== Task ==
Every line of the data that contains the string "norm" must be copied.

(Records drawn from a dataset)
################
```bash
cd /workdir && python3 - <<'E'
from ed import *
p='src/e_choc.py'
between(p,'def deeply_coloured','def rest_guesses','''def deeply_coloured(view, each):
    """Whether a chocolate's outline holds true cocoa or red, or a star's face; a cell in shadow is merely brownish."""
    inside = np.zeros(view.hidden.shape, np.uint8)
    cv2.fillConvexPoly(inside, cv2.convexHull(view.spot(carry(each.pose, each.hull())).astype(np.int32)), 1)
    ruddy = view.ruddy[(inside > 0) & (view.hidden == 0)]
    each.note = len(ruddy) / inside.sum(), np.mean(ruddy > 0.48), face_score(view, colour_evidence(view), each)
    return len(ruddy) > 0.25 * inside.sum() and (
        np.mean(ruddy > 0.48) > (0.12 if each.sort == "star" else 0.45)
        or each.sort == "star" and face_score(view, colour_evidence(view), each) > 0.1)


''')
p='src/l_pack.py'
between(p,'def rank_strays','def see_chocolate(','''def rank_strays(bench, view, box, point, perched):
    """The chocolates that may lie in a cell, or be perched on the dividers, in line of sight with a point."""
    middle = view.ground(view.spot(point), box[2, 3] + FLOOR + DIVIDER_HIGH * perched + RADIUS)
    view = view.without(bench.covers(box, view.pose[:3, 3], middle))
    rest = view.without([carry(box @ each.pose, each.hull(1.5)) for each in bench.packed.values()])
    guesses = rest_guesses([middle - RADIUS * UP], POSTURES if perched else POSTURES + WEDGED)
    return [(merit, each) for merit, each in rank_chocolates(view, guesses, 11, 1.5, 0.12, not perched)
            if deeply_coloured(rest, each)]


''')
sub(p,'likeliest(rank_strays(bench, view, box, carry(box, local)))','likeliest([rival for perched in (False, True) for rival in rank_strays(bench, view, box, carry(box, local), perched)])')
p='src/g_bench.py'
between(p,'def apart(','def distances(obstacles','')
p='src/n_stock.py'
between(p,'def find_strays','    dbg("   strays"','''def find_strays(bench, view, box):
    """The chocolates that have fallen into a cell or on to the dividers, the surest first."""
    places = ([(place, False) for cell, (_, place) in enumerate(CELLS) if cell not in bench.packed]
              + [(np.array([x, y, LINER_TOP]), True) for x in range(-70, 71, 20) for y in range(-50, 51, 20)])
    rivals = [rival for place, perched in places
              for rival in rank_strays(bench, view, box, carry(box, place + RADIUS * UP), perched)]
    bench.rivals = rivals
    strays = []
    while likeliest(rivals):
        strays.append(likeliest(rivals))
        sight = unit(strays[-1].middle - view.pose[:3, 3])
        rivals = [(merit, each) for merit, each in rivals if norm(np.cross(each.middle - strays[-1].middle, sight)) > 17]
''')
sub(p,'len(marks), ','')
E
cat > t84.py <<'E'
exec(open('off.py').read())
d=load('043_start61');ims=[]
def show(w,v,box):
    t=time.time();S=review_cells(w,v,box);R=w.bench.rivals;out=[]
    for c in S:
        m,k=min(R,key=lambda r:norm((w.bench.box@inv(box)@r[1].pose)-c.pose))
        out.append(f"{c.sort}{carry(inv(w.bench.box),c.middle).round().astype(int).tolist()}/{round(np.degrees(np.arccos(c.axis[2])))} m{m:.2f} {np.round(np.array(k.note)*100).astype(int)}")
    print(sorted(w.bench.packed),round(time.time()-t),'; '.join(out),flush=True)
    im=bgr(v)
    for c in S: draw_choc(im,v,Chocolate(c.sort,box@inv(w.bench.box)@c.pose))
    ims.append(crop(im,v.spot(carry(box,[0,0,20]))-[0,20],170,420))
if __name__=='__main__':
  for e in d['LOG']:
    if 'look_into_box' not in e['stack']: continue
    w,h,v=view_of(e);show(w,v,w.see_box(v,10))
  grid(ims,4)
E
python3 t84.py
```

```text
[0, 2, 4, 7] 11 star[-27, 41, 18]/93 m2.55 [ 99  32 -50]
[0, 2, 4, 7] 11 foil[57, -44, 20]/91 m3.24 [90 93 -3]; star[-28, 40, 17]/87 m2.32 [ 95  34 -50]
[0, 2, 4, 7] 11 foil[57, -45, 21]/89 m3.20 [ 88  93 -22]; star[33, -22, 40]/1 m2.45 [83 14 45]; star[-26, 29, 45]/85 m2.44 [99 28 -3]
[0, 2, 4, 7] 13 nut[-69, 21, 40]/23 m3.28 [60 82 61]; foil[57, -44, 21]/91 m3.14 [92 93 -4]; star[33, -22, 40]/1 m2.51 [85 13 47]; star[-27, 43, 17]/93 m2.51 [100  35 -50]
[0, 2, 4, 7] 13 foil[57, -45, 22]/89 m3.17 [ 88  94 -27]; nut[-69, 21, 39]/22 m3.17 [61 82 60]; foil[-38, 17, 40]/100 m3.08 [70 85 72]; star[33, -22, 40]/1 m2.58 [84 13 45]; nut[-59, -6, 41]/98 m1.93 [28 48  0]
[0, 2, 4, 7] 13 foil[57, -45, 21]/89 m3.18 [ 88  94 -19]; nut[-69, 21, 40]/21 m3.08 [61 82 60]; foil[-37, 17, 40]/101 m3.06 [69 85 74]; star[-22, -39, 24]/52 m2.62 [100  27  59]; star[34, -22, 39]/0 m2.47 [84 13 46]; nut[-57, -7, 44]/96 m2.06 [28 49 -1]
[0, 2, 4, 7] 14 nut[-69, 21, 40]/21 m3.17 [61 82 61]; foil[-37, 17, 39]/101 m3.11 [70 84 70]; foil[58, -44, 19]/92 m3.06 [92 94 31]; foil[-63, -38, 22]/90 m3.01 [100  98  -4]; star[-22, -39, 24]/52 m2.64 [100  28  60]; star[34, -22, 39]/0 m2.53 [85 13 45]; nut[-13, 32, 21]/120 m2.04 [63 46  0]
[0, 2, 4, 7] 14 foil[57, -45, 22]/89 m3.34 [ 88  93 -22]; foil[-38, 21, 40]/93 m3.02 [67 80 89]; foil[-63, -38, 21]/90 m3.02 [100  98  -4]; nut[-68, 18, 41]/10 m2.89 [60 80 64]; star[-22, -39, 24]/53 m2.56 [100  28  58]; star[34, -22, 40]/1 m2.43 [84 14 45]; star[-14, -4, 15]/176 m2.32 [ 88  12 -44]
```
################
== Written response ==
        rivals = [(merit, each) for merit, each in rivals if norm(np.cross(each.middle - strays[-1].middle, sight)) > 17]
        m,k=min(R,key=lambda r:norm((w.bench.box@inv(box)@r[1].pose)-c.pose))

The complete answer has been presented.